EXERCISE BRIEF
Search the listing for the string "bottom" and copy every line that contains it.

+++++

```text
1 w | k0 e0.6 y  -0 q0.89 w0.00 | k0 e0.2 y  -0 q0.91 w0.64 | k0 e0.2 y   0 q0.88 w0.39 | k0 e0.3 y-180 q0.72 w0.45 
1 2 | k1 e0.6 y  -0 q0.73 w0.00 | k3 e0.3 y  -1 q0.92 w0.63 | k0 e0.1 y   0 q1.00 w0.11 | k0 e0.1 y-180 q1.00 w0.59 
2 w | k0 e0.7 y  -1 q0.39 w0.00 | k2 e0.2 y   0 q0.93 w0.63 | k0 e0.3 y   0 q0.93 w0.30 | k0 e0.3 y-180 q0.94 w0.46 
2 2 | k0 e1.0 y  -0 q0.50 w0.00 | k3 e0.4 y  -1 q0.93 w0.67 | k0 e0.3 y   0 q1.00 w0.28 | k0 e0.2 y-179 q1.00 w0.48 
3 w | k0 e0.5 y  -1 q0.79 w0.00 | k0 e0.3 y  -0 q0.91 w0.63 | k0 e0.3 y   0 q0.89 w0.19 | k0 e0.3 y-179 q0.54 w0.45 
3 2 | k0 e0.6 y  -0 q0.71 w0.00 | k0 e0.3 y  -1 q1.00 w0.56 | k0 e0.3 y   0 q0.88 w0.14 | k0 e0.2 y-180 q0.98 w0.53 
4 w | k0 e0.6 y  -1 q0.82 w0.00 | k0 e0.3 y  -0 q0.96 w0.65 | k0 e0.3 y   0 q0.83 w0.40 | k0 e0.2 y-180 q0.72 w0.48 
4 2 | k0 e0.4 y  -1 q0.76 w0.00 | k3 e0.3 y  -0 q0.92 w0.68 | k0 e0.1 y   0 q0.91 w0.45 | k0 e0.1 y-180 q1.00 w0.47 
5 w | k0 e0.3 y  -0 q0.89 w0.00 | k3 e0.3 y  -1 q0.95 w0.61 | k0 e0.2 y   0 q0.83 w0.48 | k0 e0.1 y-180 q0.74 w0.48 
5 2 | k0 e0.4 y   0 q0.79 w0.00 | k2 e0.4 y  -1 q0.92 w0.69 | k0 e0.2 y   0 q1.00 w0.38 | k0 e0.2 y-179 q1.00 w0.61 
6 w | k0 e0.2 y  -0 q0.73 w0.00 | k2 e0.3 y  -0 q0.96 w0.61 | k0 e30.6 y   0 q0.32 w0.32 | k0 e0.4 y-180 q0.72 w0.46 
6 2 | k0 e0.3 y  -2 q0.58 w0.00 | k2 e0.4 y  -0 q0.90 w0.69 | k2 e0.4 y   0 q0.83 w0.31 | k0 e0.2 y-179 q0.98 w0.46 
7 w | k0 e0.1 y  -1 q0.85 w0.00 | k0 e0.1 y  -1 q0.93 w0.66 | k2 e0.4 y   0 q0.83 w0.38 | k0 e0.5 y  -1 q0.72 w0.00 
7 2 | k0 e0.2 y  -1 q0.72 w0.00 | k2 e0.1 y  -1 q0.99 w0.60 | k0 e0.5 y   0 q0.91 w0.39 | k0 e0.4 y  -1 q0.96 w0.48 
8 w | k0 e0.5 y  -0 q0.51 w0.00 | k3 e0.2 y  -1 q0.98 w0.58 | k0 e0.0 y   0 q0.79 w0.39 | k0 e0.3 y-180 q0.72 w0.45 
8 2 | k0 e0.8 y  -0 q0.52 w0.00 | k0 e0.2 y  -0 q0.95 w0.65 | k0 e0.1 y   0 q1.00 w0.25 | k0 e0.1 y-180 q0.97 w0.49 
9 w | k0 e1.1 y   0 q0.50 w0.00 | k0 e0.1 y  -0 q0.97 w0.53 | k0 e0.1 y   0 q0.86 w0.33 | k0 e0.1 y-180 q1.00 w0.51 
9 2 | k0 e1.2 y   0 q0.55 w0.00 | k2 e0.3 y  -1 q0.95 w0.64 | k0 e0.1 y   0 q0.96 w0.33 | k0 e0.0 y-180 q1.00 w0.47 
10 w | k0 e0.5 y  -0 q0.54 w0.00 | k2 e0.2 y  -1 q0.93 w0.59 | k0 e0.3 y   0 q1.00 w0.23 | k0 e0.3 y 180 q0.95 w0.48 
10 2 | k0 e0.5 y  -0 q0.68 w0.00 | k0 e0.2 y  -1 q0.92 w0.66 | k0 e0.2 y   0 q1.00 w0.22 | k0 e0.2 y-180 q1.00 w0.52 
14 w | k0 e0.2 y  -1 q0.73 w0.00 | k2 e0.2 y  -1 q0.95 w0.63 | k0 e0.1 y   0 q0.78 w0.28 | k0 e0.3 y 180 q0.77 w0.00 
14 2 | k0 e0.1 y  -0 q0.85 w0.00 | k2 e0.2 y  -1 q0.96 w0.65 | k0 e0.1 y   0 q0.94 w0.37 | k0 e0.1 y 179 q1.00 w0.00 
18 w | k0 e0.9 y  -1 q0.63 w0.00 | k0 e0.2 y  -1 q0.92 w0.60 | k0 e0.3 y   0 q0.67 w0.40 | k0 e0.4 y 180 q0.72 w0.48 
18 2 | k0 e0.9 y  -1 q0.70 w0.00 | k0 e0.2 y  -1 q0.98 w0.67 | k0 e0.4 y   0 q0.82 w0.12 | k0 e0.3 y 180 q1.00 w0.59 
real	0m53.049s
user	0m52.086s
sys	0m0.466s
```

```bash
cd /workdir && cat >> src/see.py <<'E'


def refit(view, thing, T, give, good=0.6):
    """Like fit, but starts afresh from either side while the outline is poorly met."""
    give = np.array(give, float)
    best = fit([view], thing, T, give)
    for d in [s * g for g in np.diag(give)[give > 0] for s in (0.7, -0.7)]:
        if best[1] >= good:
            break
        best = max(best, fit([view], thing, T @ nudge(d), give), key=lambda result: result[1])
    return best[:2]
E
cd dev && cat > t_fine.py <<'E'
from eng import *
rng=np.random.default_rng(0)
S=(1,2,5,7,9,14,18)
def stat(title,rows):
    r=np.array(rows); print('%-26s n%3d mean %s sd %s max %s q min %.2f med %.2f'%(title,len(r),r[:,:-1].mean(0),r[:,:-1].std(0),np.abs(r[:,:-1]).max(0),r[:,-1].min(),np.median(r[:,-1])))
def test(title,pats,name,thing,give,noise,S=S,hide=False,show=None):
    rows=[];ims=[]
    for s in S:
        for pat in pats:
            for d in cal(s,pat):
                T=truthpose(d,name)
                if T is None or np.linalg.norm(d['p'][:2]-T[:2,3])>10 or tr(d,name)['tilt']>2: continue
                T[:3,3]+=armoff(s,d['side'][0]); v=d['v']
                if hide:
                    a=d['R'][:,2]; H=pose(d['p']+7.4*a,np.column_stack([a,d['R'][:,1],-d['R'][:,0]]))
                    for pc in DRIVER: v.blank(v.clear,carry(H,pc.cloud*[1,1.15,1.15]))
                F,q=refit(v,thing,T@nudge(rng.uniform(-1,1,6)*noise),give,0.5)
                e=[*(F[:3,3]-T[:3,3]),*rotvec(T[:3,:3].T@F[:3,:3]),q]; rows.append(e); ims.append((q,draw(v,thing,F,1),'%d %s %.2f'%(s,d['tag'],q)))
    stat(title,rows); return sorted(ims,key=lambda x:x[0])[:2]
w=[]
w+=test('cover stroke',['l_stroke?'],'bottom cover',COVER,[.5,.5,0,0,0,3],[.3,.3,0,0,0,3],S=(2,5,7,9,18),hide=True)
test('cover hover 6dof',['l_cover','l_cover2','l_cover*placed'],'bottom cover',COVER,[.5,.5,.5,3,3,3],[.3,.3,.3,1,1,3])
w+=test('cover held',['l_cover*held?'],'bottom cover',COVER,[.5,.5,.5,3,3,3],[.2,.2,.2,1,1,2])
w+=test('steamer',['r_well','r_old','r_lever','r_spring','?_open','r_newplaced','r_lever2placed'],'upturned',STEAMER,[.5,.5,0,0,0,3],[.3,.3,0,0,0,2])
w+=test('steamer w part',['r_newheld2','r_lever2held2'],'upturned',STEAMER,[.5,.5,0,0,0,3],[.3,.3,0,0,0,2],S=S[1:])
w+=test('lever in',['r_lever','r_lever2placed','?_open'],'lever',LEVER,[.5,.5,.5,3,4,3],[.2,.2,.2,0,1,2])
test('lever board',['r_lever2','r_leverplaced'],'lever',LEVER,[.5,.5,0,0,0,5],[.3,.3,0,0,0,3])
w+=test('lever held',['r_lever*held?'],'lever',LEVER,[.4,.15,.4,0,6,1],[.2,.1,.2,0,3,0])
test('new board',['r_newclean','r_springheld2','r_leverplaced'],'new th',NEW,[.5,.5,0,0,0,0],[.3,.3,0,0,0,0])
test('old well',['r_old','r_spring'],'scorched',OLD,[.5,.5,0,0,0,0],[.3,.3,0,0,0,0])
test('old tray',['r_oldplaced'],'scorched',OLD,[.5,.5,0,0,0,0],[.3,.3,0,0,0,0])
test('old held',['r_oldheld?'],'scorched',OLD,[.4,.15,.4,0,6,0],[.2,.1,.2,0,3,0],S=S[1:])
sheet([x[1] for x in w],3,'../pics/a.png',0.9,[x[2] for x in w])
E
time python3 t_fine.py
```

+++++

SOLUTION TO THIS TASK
w+=test('cover stroke',['l_stroke?'],'bottom cover',COVER,[.5,.5,0,0,0,3],[.3,.3,0,0,0,3],S=(2,5,7,9,18),hide=True)
test('cover hover 6dof',['l_cover','l_cover2','l_cover*placed'],'bottom cover',COVER,[.5,.5,.5,3,3,3],[.3,.3,.3,1,1,3])
w+=test('cover held',['l_cover*held?'],'bottom cover',COVER,[.5,.5,.5,3,3,3],[.2,.2,.2,1,1,2])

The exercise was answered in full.